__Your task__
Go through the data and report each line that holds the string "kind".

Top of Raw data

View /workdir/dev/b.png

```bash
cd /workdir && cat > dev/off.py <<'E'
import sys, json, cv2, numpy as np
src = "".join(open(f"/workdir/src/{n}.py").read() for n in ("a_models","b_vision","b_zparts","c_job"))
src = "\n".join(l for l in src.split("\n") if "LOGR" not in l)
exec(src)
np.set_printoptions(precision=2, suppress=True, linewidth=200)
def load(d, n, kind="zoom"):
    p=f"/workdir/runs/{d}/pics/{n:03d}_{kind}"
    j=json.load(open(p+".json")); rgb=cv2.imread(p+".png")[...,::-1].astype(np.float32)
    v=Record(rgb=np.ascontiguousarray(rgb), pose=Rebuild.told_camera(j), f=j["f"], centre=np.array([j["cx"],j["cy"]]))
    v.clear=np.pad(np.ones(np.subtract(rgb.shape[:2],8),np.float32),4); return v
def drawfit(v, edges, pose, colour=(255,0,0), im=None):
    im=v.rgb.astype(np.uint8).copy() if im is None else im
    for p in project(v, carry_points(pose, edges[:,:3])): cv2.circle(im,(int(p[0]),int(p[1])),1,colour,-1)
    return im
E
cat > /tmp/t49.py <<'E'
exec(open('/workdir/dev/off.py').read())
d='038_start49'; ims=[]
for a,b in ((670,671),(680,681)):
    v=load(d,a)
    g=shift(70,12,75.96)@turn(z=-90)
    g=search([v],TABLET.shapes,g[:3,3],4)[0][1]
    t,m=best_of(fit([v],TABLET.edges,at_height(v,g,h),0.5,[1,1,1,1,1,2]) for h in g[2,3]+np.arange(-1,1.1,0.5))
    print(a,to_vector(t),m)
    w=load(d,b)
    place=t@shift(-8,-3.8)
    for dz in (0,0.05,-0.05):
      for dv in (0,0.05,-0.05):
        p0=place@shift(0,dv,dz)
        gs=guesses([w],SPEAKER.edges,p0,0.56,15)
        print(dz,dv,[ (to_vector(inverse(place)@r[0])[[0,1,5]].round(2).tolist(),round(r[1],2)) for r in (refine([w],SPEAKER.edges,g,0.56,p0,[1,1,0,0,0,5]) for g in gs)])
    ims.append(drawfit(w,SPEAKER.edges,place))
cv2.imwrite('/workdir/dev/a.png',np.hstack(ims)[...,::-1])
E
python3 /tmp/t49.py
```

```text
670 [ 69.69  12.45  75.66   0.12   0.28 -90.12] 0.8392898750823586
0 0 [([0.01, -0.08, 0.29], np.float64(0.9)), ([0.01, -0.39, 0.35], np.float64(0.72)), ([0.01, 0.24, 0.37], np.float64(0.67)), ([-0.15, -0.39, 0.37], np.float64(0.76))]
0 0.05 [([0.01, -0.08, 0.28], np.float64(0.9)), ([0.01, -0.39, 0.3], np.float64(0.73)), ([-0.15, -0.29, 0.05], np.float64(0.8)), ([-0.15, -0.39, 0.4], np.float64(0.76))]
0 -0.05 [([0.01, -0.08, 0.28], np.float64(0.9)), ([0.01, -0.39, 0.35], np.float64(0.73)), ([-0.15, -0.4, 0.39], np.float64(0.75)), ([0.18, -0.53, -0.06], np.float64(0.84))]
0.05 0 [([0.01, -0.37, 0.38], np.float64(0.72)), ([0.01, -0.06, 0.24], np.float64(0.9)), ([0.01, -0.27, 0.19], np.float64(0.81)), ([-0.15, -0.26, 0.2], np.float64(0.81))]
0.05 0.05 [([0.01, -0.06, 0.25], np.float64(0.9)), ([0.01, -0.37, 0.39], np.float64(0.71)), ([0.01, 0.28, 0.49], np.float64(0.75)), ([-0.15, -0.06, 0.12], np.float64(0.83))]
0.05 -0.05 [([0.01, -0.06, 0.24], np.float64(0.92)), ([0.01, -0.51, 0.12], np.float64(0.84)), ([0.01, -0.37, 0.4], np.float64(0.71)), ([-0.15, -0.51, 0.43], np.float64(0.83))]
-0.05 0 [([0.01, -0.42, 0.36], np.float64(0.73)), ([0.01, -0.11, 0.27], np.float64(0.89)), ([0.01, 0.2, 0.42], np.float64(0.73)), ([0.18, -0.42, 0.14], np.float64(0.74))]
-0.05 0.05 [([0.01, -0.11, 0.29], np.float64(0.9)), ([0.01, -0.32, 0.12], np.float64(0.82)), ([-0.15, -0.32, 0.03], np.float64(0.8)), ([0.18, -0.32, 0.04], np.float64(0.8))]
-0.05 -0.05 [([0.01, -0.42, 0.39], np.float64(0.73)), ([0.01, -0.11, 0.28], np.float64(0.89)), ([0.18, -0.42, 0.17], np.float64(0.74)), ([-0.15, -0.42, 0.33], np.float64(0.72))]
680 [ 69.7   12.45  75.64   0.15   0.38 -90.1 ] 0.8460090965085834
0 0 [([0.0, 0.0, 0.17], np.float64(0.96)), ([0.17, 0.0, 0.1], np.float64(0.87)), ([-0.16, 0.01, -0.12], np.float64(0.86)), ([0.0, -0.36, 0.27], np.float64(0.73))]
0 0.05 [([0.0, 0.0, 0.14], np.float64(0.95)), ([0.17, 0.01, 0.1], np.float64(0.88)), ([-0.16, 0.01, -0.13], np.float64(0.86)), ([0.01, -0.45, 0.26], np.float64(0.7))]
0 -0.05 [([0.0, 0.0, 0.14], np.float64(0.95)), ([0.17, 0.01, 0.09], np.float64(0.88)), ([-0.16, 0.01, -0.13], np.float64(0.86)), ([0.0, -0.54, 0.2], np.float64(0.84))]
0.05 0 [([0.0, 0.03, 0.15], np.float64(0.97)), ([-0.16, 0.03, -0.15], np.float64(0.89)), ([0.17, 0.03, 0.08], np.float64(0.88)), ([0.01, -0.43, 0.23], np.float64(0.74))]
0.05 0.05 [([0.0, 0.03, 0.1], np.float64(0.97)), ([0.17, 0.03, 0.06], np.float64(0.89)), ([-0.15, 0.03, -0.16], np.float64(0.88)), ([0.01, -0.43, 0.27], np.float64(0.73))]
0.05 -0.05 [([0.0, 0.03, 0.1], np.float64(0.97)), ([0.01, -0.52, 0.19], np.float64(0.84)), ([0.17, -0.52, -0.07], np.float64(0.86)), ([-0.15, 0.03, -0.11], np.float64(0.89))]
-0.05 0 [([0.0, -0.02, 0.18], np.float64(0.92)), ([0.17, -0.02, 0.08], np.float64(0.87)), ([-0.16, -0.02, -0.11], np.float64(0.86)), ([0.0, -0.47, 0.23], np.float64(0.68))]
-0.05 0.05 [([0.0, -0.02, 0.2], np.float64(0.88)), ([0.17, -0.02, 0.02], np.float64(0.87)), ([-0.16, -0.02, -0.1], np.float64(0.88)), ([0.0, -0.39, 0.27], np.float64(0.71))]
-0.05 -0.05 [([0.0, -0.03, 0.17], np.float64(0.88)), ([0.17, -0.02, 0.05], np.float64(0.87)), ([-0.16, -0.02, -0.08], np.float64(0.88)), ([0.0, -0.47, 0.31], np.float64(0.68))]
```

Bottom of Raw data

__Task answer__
def load(d, n, kind="zoom"):
    p=f"/workdir/runs/{d}/pics/{n:03d}_{kind}"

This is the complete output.